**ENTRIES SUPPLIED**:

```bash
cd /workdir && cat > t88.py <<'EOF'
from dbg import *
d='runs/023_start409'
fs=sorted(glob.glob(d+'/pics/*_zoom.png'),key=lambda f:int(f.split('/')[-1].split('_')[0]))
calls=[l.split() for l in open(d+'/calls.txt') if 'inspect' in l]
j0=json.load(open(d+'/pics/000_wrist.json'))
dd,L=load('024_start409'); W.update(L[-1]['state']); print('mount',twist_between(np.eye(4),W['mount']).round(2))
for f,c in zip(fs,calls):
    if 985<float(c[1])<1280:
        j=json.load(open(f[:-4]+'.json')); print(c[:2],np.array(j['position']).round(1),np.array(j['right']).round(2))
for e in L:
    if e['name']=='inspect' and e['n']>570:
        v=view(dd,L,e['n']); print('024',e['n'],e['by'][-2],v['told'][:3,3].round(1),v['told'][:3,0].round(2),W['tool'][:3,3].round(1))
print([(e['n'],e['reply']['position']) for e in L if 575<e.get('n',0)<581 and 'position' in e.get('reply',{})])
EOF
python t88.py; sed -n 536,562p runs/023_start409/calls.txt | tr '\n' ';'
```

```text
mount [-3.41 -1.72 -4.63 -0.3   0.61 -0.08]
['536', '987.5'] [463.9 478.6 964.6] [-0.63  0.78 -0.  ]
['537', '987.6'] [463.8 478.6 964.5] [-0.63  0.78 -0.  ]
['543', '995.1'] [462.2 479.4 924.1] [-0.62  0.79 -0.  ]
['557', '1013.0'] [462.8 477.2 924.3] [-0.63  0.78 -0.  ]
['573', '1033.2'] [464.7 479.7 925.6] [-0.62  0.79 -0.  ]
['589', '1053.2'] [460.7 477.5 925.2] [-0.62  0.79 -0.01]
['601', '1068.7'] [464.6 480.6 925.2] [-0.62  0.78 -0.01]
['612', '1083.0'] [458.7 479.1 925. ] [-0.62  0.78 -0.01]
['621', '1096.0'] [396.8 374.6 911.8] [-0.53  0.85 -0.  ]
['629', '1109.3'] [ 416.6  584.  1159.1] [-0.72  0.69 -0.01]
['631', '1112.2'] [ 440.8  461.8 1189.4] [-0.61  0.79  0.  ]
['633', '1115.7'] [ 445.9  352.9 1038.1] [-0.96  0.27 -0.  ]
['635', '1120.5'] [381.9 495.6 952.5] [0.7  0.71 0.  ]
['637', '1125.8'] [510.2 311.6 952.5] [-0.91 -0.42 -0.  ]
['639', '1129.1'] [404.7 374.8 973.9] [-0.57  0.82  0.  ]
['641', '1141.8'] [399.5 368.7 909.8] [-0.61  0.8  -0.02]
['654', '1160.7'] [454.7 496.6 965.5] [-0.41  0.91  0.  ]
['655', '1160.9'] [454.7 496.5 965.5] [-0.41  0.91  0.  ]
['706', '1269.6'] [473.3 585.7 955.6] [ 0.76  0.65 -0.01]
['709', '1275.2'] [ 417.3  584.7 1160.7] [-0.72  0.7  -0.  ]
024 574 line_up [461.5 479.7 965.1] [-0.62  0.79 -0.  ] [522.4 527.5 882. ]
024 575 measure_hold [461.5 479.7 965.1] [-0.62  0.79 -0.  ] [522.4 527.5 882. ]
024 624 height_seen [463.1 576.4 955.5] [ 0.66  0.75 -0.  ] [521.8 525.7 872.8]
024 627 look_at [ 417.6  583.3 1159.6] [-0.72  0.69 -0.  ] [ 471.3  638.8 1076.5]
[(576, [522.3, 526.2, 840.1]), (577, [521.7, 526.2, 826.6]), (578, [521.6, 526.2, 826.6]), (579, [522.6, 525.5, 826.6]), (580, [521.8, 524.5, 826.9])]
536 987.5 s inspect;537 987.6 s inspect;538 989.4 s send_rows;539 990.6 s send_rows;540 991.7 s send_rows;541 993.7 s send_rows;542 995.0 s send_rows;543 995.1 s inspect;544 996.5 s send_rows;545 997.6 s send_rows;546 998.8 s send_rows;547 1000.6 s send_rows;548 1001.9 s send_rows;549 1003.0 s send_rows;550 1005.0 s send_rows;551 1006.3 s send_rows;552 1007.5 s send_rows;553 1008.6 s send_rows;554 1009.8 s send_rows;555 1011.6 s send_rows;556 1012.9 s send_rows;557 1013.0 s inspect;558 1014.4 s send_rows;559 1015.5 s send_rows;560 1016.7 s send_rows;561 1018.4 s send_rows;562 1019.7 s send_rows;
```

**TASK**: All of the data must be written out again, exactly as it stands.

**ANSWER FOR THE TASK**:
```bash
cd /workdir && cat > t88.py <<'EOF'
from dbg import *
d='runs/023_start409'
fs=sorted(glob.glob(d+'/pics/*_zoom.png'),key=lambda f:int(f.split('/')[-1].split('_')[0]))
calls=[l.split() for l in open(d+'/calls.txt') if 'inspect' in l]
j0=json.load(open(d+'/pics/000_wrist.json'))
dd,L=load('024_start409'); W.update(L[-1]['state']); print('mount',twist_between(np.eye(4),W['mount']).round(2))
for f,c in zip(fs,calls):
    if 985<float(c[1])<1280:
        j=json.load(open(f[:-4]+'.json')); print(c[:2],np.array(j['position']).round(1),np.array(j['right']).round(2))
for e in L:
    if e['name']=='inspect' and e['n']>570:
        v=view(dd,L,e['n']); print('024',e['n'],e['by'][-2],v['told'][:3,3].round(1),v['told'][:3,0].round(2),W['tool'][:3,3].round(1))
print([(e['n'],e['reply']['position']) for e in L if 575<e.get('n',0)<581 and 'position' in e.get('reply',{})])
EOF
python t88.py; sed -n 536,562p runs/023_start409/calls.txt | tr '\n' ';'
```

```text
mount [-3.41 -1.72 -4.63 -0.3   0.61 -0.08]
['536', '987.5'] [463.9 478.6 964.6] [-0.63  0.78 -0.  ]
['537', '987.6'] [463.8 478.6 964.5] [-0.63  0.78 -0.  ]
['543', '995.1'] [462.2 479.4 924.1] [-0.62  0.79 -0.  ]
['557', '1013.0'] [462.8 477.2 924.3] [-0.63  0.78 -0.  ]
['573', '1033.2'] [464.7 479.7 925.6] [-0.62  0.79 -0.  ]
['589', '1053.2'] [460.7 477.5 925.2] [-0.62  0.79 -0.01]
['601', '1068.7'] [464.6 480.6 925.2] [-0.62  0.78 -0.01]
['612', '1083.0'] [458.7 479.1 925. ] [-0.62  0.78 -0.01]
['621', '1096.0'] [396.8 374.6 911.8] [-0.53  0.85 -0.  ]
['629', '1109.3'] [ 416.6  584.  1159.1] [-0.72  0.69 -0.01]
['631', '1112.2'] [ 440.8  461.8 1189.4] [-0.61  0.79  0.  ]
['633', '1115.7'] [ 445.9  352.9 1038.1] [-0.96  0.27 -0.  ]
['635', '1120.5'] [381.9 495.6 952.5] [0.7  0.71 0.  ]
['637', '1125.8'] [510.2 311.6 952.5] [-0.91 -0.42 -0.  ]
['639', '1129.1'] [404.7 374.8 973.9] [-0.57  0.82  0.  ]
['641', '1141.8'] [399.5 368.7 909.8] [-0.61  0.8  -0.02]
['654', '1160.7'] [454.7 496.6 965.5] [-0.41  0.91  0.  ]
['655', '1160.9'] [454.7 496.5 965.5] [-0.41  0.91  0.  ]
['706', '1269.6'] [473.3 585.7 955.6] [ 0.76  0.65 -0.01]
['709', '1275.2'] [ 417.3  584.7 1160.7] [-0.72  0.7  -0.  ]
024 574 line_up [461.5 479.7 965.1] [-0.62  0.79 -0.  ] [522.4 527.5 882. ]
024 575 measure_hold [461.5 479.7 965.1] [-0.62  0.79 -0.  ] [522.4 527.5 882. ]
024 624 height_seen [463.1 576.4 955.5] [ 0.66  0.75 -0.  ] [521.8 525.7 872.8]
024 627 look_at [ 417.6  583.3 1159.6] [-0.72  0.69 -0.  ] [ 471.3  638.8 1076.5]
[(576, [522.3, 526.2, 840.1]), (577, [521.7, 526.2, 826.6]), (578, [521.6, 526.2, 826.6]), (579, [522.6, 525.5, 826.6]), (580, [521.8, 524.5, 826.9])]
536 987.5 s inspect;537 987.6 s inspect;538 989.4 s send_rows;539 990.6 s send_rows;540 991.7 s send_rows;541 993.7 s send_rows;542 995.0 s send_rows;543 995.1 s inspect;544 996.5 s send_rows;545 997.6 s send_rows;546 998.8 s send_rows;547 1000.6 s send_rows;548 1001.9 s send_rows;549 1003.0 s send_rows;550 1005.0 s send_rows;551 1006.3 s send_rows;552 1007.5 s send_rows;553 1008.6 s send_rows;554 1009.8 s send_rows;555 1011.6 s send_rows;556 1012.9 s send_rows;557 1013.0 s inspect;558 1014.4 s send_rows;559 1015.5 s send_rows;560 1016.7 s send_rows;561 1018.4 s send_rows;562 1019.7 s send_rows;
```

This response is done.